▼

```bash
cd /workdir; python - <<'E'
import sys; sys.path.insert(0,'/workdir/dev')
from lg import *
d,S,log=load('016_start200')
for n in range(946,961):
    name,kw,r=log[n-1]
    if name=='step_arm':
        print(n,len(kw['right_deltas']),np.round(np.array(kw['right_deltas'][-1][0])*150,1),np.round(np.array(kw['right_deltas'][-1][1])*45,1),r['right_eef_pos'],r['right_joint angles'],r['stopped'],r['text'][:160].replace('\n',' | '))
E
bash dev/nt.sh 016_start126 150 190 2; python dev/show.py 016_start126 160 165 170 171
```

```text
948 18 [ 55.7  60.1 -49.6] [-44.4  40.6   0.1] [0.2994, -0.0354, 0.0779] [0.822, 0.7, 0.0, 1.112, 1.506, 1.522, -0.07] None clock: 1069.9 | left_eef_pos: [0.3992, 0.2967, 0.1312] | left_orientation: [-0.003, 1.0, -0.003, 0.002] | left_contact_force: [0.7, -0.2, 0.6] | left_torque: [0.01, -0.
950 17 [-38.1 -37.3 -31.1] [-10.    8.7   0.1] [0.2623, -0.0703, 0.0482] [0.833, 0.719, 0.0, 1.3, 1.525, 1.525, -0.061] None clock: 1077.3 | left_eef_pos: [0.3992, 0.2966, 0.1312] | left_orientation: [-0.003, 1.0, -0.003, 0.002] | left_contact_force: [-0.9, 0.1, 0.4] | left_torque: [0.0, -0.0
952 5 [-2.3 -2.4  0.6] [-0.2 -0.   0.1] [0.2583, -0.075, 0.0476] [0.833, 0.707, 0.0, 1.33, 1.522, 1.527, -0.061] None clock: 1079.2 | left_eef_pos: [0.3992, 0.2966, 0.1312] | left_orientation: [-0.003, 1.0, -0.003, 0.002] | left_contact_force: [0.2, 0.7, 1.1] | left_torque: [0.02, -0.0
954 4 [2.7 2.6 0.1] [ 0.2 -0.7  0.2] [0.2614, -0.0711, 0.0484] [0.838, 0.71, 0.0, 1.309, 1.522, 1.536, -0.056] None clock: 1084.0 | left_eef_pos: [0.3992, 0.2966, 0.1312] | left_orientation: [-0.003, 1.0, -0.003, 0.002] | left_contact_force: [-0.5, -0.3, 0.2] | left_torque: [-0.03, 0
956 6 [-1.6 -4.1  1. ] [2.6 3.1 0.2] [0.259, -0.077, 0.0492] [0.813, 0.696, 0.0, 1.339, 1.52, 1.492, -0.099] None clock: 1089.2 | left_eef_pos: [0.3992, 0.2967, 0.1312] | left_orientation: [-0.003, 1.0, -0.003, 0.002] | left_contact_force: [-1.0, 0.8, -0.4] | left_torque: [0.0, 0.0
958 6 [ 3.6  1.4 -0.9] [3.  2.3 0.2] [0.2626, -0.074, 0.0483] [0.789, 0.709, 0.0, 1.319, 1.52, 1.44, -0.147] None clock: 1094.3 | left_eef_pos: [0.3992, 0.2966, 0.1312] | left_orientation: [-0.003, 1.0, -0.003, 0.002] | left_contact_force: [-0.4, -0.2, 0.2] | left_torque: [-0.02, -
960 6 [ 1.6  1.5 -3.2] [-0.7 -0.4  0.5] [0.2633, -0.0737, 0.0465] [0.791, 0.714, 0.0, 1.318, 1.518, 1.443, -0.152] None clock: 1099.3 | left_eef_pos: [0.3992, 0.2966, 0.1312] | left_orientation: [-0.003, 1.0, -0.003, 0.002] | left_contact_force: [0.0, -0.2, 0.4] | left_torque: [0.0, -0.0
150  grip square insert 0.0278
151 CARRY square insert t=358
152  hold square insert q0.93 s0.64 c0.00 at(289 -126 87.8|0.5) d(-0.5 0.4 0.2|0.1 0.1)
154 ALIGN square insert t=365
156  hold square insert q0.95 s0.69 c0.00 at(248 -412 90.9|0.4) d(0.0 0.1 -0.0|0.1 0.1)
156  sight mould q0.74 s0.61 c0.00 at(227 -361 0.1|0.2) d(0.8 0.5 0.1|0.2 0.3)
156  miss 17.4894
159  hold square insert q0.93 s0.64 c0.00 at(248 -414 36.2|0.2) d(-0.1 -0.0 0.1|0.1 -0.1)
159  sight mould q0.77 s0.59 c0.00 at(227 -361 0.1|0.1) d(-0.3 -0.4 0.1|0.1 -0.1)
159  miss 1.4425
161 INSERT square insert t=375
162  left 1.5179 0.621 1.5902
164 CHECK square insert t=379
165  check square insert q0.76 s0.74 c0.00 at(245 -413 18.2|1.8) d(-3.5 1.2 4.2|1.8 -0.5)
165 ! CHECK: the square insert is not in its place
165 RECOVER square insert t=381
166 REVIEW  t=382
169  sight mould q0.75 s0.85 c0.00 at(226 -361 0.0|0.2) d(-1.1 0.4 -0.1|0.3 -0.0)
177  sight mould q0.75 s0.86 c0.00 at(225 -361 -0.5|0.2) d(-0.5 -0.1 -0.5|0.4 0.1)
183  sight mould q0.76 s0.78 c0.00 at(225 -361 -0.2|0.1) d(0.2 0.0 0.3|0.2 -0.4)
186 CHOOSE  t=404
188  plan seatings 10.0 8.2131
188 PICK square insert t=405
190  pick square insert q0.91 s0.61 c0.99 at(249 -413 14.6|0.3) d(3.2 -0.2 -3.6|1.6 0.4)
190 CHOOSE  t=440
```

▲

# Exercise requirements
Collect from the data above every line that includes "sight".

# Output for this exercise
156  sight mould q0.74 s0.61 c0.00 at(227 -361 0.1|0.2) d(0.8 0.5 0.1|0.2 0.3)
159  sight mould q0.77 s0.59 c0.00 at(227 -361 0.1|0.1) d(-0.3 -0.4 0.1|0.1 -0.1)
169  sight mould q0.75 s0.85 c0.00 at(226 -361 0.0|0.2) d(-1.1 0.4 -0.1|0.3 -0.0)
177  sight mould q0.75 s0.86 c0.00 at(225 -361 -0.5|0.2) d(-0.5 -0.1 -0.5|0.4 0.1)
183  sight mould q0.76 s0.78 c0.00 at(225 -361 -0.2|0.1) d(0.2 0.0 0.3|0.2 -0.4)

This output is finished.